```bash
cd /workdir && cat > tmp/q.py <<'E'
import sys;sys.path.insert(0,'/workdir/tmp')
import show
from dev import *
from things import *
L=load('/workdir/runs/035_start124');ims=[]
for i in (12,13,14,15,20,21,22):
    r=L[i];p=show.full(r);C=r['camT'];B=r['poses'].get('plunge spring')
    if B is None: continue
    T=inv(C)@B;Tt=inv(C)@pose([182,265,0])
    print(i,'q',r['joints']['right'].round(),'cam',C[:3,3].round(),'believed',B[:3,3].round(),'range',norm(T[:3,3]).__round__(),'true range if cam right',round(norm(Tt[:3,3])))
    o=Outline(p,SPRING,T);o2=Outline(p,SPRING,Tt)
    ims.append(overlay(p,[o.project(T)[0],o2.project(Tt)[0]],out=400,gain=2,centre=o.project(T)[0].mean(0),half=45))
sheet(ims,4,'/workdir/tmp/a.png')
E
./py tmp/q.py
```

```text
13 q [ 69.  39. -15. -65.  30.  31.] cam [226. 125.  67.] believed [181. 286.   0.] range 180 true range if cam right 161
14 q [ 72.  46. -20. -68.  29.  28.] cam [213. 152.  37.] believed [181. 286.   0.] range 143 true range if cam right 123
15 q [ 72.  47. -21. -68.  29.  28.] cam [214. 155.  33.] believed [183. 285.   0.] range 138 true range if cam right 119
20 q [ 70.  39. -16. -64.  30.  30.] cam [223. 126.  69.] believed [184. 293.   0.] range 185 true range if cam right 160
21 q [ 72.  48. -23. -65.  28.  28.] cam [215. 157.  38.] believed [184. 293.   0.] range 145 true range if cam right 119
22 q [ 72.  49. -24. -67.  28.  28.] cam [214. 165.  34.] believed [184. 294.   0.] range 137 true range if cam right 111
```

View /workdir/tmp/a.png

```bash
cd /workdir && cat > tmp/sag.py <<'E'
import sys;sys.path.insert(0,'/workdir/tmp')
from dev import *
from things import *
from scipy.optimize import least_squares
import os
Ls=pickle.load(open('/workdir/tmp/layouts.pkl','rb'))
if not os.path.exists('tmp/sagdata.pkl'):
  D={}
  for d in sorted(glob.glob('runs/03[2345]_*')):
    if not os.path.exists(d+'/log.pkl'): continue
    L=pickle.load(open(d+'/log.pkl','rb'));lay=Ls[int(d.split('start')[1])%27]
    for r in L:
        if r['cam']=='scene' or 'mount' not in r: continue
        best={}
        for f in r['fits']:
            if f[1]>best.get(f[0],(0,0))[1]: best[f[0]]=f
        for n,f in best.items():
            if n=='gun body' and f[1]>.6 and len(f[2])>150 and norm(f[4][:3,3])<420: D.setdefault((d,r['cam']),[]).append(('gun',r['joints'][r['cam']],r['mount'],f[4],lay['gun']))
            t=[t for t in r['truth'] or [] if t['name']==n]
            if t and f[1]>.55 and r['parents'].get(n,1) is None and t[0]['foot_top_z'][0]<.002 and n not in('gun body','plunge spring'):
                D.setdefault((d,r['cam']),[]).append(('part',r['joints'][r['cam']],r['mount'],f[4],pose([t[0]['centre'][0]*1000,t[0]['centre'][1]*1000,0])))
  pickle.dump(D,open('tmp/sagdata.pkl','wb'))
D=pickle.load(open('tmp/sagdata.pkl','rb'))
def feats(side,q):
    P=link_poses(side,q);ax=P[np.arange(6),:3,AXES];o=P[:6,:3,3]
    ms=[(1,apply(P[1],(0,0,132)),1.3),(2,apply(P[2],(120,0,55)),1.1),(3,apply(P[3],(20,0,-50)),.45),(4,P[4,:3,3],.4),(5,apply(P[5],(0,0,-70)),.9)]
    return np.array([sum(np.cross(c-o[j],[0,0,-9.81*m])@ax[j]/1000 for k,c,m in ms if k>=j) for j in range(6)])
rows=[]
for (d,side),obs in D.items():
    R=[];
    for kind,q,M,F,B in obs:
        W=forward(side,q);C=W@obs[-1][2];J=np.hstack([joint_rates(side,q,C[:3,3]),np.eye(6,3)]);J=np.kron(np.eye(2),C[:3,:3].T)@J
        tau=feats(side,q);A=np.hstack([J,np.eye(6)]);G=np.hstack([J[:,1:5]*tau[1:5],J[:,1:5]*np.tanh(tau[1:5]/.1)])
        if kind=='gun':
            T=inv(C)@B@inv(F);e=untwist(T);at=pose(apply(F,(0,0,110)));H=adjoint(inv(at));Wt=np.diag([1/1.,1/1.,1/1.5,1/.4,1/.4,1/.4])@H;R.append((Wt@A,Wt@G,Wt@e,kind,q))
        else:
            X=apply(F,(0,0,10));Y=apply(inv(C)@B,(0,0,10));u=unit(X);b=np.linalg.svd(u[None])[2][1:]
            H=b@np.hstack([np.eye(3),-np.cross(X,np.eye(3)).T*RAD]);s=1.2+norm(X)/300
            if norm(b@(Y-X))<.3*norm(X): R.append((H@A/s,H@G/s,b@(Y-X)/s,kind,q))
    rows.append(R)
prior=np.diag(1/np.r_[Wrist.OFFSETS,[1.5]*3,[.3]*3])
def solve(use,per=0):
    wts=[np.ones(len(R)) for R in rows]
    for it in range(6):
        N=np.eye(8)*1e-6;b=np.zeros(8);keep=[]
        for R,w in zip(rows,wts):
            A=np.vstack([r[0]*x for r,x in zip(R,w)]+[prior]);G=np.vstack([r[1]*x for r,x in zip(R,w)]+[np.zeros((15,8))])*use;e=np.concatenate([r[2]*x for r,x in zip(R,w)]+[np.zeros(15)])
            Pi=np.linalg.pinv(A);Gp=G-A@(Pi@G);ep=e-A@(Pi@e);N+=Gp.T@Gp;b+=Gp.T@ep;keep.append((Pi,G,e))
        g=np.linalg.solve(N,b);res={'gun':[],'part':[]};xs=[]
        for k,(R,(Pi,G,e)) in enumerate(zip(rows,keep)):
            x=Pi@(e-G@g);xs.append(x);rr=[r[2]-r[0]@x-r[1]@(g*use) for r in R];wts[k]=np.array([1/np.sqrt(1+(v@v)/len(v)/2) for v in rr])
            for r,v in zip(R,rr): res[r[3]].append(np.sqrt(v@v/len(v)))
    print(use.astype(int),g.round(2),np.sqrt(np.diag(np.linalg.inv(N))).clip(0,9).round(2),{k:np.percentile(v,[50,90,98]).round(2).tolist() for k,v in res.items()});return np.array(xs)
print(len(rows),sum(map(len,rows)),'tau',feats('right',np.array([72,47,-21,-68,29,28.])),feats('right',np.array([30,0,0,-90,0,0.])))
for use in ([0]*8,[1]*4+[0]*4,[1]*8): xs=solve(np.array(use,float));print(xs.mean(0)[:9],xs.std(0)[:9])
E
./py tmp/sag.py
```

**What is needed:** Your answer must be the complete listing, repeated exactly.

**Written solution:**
```bash
cd /workdir && cat > tmp/q.py <<'E'
import sys;sys.path.insert(0,'/workdir/tmp')
import show
from dev import *
from things import *
L=load('/workdir/runs/035_start124');ims=[]
for i in (12,13,14,15,20,21,22):
    r=L[i];p=show.full(r);C=r['camT'];B=r['poses'].get('plunge spring')
    if B is None: continue
    T=inv(C)@B;Tt=inv(C)@pose([182,265,0])
    print(i,'q',r['joints']['right'].round(),'cam',C[:3,3].round(),'believed',B[:3,3].round(),'range',norm(T[:3,3]).__round__(),'true range if cam right',round(norm(Tt[:3,3])))
    o=Outline(p,SPRING,T);o2=Outline(p,SPRING,Tt)
    ims.append(overlay(p,[o.project(T)[0],o2.project(Tt)[0]],out=400,gain=2,centre=o.project(T)[0].mean(0),half=45))
sheet(ims,4,'/workdir/tmp/a.png')
E
./py tmp/q.py
```

```text
13 q [ 69.  39. -15. -65.  30.  31.] cam [226. 125.  67.] believed [181. 286.   0.] range 180 true range if cam right 161
14 q [ 72.  46. -20. -68.  29.  28.] cam [213. 152.  37.] believed [181. 286.   0.] range 143 true range if cam right 123
15 q [ 72.  47. -21. -68.  29.  28.] cam [214. 155.  33.] believed [183. 285.   0.] range 138 true range if cam right 119
20 q [ 70.  39. -16. -64.  30.  30.] cam [223. 126.  69.] believed [184. 293.   0.] range 185 true range if cam right 160
21 q [ 72.  48. -23. -65.  28.  28.] cam [215. 157.  38.] believed [184. 293.   0.] range 145 true range if cam right 119
22 q [ 72.  49. -24. -67.  28.  28.] cam [214. 165.  34.] believed [184. 294.   0.] range 137 true range if cam right 111
```

View /workdir/tmp/a.png

```bash
cd /workdir && cat > tmp/sag.py <<'E'
import sys;sys.path.insert(0,'/workdir/tmp')
from dev import *
from things import *
from scipy.optimize import least_squares
import os
Ls=pickle.load(open('/workdir/tmp/layouts.pkl','rb'))
if not os.path.exists('tmp/sagdata.pkl'):
  D={}
  for d in sorted(glob.glob('runs/03[2345]_*')):
    if not os.path.exists(d+'/log.pkl'): continue
    L=pickle.load(open(d+'/log.pkl','rb'));lay=Ls[int(d.split('start')[1])%27]
    for r in L:
        if r['cam']=='scene' or 'mount' not in r: continue
        best={}
        for f in r['fits']:
            if f[1]>best.get(f[0],(0,0))[1]: best[f[0]]=f
        for n,f in best.items():
            if n=='gun body' and f[1]>.6 and len(f[2])>150 and norm(f[4][:3,3])<420: D.setdefault((d,r['cam']),[]).append(('gun',r['joints'][r['cam']],r['mount'],f[4],lay['gun']))
            t=[t for t in r['truth'] or [] if t['name']==n]
            if t and f[1]>.55 and r['parents'].get(n,1) is None and t[0]['foot_top_z'][0]<.002 and n not in('gun body','plunge spring'):
                D.setdefault((d,r['cam']),[]).append(('part',r['joints'][r['cam']],r['mount'],f[4],pose([t[0]['centre'][0]*1000,t[0]['centre'][1]*1000,0])))
  pickle.dump(D,open('tmp/sagdata.pkl','wb'))
D=pickle.load(open('tmp/sagdata.pkl','rb'))
def feats(side,q):
    P=link_poses(side,q);ax=P[np.arange(6),:3,AXES];o=P[:6,:3,3]
    ms=[(1,apply(P[1],(0,0,132)),1.3),(2,apply(P[2],(120,0,55)),1.1),(3,apply(P[3],(20,0,-50)),.45),(4,P[4,:3,3],.4),(5,apply(P[5],(0,0,-70)),.9)]
    return np.array([sum(np.cross(c-o[j],[0,0,-9.81*m])@ax[j]/1000 for k,c,m in ms if k>=j) for j in range(6)])
rows=[]
for (d,side),obs in D.items():
    R=[];
    for kind,q,M,F,B in obs:
        W=forward(side,q);C=W@obs[-1][2];J=np.hstack([joint_rates(side,q,C[:3,3]),np.eye(6,3)]);J=np.kron(np.eye(2),C[:3,:3].T)@J
        tau=feats(side,q);A=np.hstack([J,np.eye(6)]);G=np.hstack([J[:,1:5]*tau[1:5],J[:,1:5]*np.tanh(tau[1:5]/.1)])
        if kind=='gun':
            T=inv(C)@B@inv(F);e=untwist(T);at=pose(apply(F,(0,0,110)));H=adjoint(inv(at));Wt=np.diag([1/1.,1/1.,1/1.5,1/.4,1/.4,1/.4])@H;R.append((Wt@A,Wt@G,Wt@e,kind,q))
        else:
            X=apply(F,(0,0,10));Y=apply(inv(C)@B,(0,0,10));u=unit(X);b=np.linalg.svd(u[None])[2][1:]
            H=b@np.hstack([np.eye(3),-np.cross(X,np.eye(3)).T*RAD]);s=1.2+norm(X)/300
            if norm(b@(Y-X))<.3*norm(X): R.append((H@A/s,H@G/s,b@(Y-X)/s,kind,q))
    rows.append(R)
prior=np.diag(1/np.r_[Wrist.OFFSETS,[1.5]*3,[.3]*3])
def solve(use,per=0):
    wts=[np.ones(len(R)) for R in rows]
    for it in range(6):
        N=np.eye(8)*1e-6;b=np.zeros(8);keep=[]
        for R,w in zip(rows,wts):
            A=np.vstack([r[0]*x for r,x in zip(R,w)]+[prior]);G=np.vstack([r[1]*x for r,x in zip(R,w)]+[np.zeros((15,8))])*use;e=np.concatenate([r[2]*x for r,x in zip(R,w)]+[np.zeros(15)])
            Pi=np.linalg.pinv(A);Gp=G-A@(Pi@G);ep=e-A@(Pi@e);N+=Gp.T@Gp;b+=Gp.T@ep;keep.append((Pi,G,e))
        g=np.linalg.solve(N,b);res={'gun':[],'part':[]};xs=[]
        for k,(R,(Pi,G,e)) in enumerate(zip(rows,keep)):
            x=Pi@(e-G@g);xs.append(x);rr=[r[2]-r[0]@x-r[1]@(g*use) for r in R];wts[k]=np.array([1/np.sqrt(1+(v@v)/len(v)/2) for v in rr])
            for r,v in zip(R,rr): res[r[3]].append(np.sqrt(v@v/len(v)))
    print(use.astype(int),g.round(2),np.sqrt(np.diag(np.linalg.inv(N))).clip(0,9).round(2),{k:np.percentile(v,[50,90,98]).round(2).tolist() for k,v in res.items()});return np.array(xs)
print(len(rows),sum(map(len,rows)),'tau',feats('right',np.array([72,47,-21,-68,29,28.])),feats('right',np.array([30,0,0,-90,0,0.])))
for use in ([0]*8,[1]*4+[0]*4,[1]*8): xs=solve(np.array(use,float));print(xs.mean(0)[:9],xs.std(0)[:9])
E
./py tmp/sag.py
```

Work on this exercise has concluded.